Rating reading levels
The Post and Courier began working with Berkeley and Dorchester 2 school districts more than a month ago to compile the same information that Charleston County schools provided to the newspaper for a story May 17 on its students' grade-level reading ability.
Dorchester 2 and Berkeley school officials complied with the newspaper's request for the information but took issue with the way the newspaper decided to use scores from a diagnostic test to determine students' grade-level reading skills. They said the test was not meant to be used in that manner.
How we did it
Berkeley, Charleston and Dorchester 2 elementary and middle school students take the Measures of Academic Progress exam, a diagnostic test that teachers use to help guide their instruction. Schools typically don't summarize the results on this test because its purpose is to show an individual student's strengths and weaknesses so teachers can know where and how each needs help.
The MAP exam provides students' Lexile levels, and certain ranges of Lexile levels correspond to reading or grade levels. There's no single number that defines specific grade levels. And multiple ranges could be used to define grade level.
After the newspaper questioned Charleston County schools Superintendent Nancy McGinley about why the district hadn't used its MAP scores to determine students' grade level reading skills, McGinley decided to analyze students' test results that way.
Charleston County officials used a Lexile cutoff score they felt defined each grade. The district included students who had disabilities, as well as students who are English Language Learners. Charleston County did its analysis on eighth-graders who likely will be ninth-graders in the district this fall, and it used eighth-graders' MAP scores from this fall because spring test scores weren't available yet.

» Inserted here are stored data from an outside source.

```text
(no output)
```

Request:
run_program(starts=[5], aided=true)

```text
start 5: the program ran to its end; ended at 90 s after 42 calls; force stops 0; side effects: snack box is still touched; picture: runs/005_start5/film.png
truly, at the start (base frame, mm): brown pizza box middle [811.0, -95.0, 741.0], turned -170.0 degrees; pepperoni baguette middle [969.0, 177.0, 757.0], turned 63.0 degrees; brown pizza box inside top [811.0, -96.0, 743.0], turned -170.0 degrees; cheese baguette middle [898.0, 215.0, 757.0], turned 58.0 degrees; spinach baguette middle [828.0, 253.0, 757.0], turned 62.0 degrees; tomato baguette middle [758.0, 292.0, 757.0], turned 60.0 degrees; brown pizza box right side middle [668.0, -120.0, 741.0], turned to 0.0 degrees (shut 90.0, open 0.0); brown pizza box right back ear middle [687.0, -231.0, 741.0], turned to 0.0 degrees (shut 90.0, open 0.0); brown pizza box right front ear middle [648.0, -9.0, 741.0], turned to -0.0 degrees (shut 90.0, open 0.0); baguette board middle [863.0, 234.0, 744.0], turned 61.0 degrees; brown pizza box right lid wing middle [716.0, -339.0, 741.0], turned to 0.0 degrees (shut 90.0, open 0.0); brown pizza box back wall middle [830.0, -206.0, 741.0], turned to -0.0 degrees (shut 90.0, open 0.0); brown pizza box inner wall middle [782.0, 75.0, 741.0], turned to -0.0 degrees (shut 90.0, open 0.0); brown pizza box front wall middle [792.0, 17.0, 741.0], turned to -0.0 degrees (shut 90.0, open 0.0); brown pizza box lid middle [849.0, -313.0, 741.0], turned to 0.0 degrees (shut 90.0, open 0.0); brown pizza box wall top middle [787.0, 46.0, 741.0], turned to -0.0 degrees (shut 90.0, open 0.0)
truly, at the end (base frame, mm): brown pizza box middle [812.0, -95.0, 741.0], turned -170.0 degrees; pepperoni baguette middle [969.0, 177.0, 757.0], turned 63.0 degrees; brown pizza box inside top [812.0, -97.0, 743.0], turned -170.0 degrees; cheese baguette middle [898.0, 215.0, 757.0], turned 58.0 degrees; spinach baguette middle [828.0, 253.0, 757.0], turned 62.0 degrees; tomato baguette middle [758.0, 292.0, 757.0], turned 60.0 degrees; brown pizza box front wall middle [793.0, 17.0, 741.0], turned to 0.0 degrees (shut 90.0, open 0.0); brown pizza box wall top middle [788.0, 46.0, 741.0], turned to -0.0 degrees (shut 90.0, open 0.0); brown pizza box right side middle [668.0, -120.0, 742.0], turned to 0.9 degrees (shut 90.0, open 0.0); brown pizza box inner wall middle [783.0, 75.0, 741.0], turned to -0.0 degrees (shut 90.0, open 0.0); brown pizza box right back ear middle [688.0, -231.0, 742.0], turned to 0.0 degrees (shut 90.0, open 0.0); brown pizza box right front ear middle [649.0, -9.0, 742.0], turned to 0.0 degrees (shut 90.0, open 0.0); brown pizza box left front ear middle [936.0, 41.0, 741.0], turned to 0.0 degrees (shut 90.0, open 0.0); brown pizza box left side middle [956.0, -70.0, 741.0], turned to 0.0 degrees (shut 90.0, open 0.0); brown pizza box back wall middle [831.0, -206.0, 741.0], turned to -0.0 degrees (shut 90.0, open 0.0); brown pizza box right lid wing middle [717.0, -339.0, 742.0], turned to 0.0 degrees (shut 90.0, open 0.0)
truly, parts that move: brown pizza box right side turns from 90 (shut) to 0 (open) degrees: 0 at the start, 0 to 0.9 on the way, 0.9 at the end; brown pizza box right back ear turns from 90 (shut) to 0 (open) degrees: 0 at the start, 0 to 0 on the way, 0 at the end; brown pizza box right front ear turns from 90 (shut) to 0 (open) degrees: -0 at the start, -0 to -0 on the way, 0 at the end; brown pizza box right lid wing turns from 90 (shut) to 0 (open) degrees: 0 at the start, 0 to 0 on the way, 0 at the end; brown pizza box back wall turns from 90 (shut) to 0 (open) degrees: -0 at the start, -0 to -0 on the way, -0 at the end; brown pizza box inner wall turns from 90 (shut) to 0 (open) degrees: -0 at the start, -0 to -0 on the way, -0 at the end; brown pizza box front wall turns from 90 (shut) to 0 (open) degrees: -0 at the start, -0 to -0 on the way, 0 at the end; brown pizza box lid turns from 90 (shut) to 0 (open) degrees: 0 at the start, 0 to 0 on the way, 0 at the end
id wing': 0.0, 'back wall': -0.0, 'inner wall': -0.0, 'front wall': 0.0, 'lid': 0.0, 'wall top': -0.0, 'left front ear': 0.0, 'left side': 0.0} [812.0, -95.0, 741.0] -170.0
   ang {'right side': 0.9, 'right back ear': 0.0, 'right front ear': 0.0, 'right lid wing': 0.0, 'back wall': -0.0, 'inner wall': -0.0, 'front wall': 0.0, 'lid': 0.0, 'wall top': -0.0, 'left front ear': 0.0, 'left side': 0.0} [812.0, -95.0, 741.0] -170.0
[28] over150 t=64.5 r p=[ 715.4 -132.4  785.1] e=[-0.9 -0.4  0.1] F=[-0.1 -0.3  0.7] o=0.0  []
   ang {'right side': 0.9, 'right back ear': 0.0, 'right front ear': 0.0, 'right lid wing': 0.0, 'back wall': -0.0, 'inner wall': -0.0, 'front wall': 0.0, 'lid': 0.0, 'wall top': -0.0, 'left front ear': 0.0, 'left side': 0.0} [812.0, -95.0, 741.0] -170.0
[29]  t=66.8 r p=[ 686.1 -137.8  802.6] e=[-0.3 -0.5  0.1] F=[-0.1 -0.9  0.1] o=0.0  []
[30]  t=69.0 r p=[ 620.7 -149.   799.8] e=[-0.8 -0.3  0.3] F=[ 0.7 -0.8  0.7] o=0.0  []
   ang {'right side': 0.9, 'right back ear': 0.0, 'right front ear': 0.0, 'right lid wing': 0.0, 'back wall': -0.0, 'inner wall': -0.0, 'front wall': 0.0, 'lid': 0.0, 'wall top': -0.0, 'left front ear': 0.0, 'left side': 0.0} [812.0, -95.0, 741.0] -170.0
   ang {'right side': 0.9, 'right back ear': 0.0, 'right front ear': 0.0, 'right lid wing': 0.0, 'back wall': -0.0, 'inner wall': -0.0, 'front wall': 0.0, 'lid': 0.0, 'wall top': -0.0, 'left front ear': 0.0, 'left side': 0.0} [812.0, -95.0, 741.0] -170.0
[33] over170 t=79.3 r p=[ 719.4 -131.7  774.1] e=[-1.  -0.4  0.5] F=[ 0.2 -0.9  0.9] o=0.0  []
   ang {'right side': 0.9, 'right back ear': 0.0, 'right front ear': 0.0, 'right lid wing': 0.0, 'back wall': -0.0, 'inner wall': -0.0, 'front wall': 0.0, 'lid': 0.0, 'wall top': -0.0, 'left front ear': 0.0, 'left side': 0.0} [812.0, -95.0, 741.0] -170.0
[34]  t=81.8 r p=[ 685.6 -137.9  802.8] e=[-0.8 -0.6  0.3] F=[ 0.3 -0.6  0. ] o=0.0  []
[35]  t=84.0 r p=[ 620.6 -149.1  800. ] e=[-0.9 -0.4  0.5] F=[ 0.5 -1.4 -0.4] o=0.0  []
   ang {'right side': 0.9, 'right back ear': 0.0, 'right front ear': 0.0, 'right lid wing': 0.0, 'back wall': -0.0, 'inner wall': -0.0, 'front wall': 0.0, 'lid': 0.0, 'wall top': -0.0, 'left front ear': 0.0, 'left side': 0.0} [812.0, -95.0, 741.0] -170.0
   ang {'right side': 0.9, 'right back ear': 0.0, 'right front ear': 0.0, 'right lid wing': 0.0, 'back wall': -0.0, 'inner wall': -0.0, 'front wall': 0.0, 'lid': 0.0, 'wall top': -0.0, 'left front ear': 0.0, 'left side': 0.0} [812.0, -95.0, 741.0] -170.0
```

The newspaper asked Berkeley and Dorchester 2 to complete the same analysis, and officials said they needed time to compile students' scores according to the newspaper's specifications.
Berkeley officials gave the newspaper a document June 2 that compiled its students' test scores in a way that they felt was most accurate. But the district's analysis of its students' test scores was done in a different way than Charleston County and made it impossible to make comparisons between the two school districts.
The Post and Courier repeated its request for students' test scores to be compiled in a comparable manner to Charleston County, and the Berkeley school district agreed.
Objections to method
In a letter to the newspaper, Dorchester 2 Superintendent Joe Pye wrote that the MAP exam never was intended to be used in this manner, and there is no direct link between a specific Lexile score and a specific grade level.
Pye also said he was concerned that the newspaper requested the eighth-grade fall MAP scores but identified those students as rising ninth-graders.
"Since fall MAP tests are administered in the month of September, we are really analyzing seventh-grade scores in this instance," he wrote. "Fall scores of current eighth-grade students are not reflective of their competencies after a year of instruction in that grade."
Berkeley Superintendent Anthony Parker agreed, and in a letter to the newspaper wrote that using the fall scores disregards a full year of instruction.
"To superimpose the data of high schools has inherent fallacies often leading to interpretations about the high schools when in fact the students have not actually enrolled in those schools."
Pye and Parker took issue with the Lexile score cutoff chart used by the newspaper to determine students' reading grade level. Changing the cutoff scores could affect the corresponding grade level for students' reading ability.